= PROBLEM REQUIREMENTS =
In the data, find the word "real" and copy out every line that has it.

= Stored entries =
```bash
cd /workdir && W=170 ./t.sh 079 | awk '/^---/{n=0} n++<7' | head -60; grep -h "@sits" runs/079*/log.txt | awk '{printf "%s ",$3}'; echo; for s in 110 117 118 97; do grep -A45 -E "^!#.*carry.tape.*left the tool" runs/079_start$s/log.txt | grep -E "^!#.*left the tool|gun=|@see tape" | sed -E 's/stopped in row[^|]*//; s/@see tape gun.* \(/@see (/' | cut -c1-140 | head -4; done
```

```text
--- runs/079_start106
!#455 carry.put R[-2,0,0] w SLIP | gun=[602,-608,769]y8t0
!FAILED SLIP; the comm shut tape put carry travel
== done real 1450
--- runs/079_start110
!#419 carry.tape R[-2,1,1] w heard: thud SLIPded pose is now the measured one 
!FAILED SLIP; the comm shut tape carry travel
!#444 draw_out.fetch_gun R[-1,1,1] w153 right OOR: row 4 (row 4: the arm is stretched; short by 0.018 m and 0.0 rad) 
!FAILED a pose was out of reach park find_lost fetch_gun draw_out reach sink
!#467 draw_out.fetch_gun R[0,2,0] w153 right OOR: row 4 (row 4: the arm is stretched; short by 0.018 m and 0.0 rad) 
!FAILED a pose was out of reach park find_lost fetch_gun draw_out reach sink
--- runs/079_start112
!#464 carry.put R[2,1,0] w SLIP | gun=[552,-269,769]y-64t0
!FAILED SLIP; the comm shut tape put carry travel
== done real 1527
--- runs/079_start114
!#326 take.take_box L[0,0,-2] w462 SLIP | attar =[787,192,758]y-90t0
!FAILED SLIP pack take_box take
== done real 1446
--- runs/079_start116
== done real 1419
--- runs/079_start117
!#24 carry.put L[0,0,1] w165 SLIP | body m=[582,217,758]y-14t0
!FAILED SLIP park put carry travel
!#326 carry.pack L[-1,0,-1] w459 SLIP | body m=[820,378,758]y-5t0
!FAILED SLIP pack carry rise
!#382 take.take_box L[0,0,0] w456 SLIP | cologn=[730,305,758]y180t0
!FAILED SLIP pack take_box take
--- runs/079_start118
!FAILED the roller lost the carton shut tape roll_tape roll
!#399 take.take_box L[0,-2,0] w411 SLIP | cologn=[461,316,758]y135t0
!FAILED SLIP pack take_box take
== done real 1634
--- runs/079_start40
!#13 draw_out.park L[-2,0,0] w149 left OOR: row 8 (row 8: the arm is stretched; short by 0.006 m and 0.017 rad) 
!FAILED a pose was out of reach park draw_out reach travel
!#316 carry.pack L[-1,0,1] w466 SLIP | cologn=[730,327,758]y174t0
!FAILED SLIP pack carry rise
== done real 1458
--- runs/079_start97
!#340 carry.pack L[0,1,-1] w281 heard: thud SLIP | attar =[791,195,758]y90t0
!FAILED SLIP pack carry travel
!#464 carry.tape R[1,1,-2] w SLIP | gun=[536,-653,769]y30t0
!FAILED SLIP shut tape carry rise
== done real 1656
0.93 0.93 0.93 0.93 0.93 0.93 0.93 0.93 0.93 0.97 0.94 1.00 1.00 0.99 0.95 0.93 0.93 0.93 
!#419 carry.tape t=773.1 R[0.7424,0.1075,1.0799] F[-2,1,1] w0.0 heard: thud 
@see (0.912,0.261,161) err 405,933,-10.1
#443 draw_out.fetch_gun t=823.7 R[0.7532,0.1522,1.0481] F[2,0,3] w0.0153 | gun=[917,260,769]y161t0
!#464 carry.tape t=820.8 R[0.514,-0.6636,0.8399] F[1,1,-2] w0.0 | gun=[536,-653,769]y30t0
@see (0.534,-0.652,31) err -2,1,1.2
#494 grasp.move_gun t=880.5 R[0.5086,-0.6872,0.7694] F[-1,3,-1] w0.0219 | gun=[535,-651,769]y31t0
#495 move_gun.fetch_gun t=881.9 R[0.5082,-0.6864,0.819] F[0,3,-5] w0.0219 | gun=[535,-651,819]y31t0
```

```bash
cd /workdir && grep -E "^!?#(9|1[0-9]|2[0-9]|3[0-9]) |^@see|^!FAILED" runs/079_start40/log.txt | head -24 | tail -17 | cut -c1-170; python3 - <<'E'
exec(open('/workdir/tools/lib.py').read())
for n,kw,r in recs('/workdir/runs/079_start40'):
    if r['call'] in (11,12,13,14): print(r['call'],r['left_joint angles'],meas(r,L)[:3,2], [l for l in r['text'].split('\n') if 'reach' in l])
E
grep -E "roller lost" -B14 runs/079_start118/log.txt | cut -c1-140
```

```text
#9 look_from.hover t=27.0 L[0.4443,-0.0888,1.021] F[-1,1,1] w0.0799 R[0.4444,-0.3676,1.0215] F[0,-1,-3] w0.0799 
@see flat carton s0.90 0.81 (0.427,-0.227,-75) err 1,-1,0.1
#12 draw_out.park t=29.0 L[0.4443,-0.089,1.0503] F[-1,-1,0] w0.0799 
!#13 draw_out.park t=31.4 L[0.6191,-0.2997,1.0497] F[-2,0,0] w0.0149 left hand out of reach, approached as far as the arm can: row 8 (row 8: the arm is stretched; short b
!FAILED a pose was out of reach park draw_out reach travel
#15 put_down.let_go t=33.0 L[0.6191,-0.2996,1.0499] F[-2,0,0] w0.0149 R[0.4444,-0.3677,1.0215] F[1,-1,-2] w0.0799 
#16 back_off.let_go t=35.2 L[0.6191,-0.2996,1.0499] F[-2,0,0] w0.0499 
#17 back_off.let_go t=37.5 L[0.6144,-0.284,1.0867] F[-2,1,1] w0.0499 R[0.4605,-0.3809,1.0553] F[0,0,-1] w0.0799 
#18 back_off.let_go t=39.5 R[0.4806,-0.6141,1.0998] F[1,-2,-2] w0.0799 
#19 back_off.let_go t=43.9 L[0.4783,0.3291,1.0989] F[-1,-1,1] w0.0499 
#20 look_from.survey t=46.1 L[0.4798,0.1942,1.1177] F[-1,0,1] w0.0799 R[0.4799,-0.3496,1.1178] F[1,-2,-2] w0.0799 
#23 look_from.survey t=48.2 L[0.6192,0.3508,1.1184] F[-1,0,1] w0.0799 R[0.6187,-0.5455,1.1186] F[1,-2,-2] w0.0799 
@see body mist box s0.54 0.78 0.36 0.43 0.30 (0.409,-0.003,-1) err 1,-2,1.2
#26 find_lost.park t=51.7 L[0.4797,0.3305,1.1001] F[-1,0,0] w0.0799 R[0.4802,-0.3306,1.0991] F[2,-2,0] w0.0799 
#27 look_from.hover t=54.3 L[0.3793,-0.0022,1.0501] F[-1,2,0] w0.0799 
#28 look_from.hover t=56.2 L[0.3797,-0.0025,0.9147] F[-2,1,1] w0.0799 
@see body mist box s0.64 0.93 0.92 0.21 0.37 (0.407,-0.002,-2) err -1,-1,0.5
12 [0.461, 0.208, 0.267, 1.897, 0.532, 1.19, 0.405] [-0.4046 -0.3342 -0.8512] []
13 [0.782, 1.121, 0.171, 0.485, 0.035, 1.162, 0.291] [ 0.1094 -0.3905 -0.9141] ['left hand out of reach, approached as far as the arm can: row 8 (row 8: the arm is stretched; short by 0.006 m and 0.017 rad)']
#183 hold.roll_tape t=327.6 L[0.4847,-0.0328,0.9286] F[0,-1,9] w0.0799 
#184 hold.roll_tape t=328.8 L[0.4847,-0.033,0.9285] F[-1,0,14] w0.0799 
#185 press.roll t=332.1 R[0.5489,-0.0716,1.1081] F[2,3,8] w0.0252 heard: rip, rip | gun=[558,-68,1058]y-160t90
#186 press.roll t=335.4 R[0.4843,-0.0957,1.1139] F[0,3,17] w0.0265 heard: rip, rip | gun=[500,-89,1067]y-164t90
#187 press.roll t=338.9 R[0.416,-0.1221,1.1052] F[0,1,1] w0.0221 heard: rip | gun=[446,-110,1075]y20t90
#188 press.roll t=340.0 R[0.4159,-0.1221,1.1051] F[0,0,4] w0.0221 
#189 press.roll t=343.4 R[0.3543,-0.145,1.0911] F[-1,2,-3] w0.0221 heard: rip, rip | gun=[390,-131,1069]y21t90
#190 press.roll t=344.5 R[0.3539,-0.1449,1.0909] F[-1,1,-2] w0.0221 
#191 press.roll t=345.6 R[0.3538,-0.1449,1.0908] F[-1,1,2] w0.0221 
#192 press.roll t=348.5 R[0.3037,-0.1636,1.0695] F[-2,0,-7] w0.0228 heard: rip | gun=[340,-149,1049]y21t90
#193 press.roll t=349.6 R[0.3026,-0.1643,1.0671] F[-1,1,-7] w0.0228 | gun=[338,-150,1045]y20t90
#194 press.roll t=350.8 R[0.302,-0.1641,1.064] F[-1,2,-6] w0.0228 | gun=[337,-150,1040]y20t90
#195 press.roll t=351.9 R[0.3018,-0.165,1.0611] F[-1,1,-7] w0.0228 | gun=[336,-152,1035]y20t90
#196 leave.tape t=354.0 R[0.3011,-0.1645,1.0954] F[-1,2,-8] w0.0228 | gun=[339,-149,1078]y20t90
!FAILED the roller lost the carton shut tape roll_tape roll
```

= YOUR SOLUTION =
== done real 1450
== done real 1527
== done real 1446
== done real 1419
== done real 1634
== done real 1458
== done real 1656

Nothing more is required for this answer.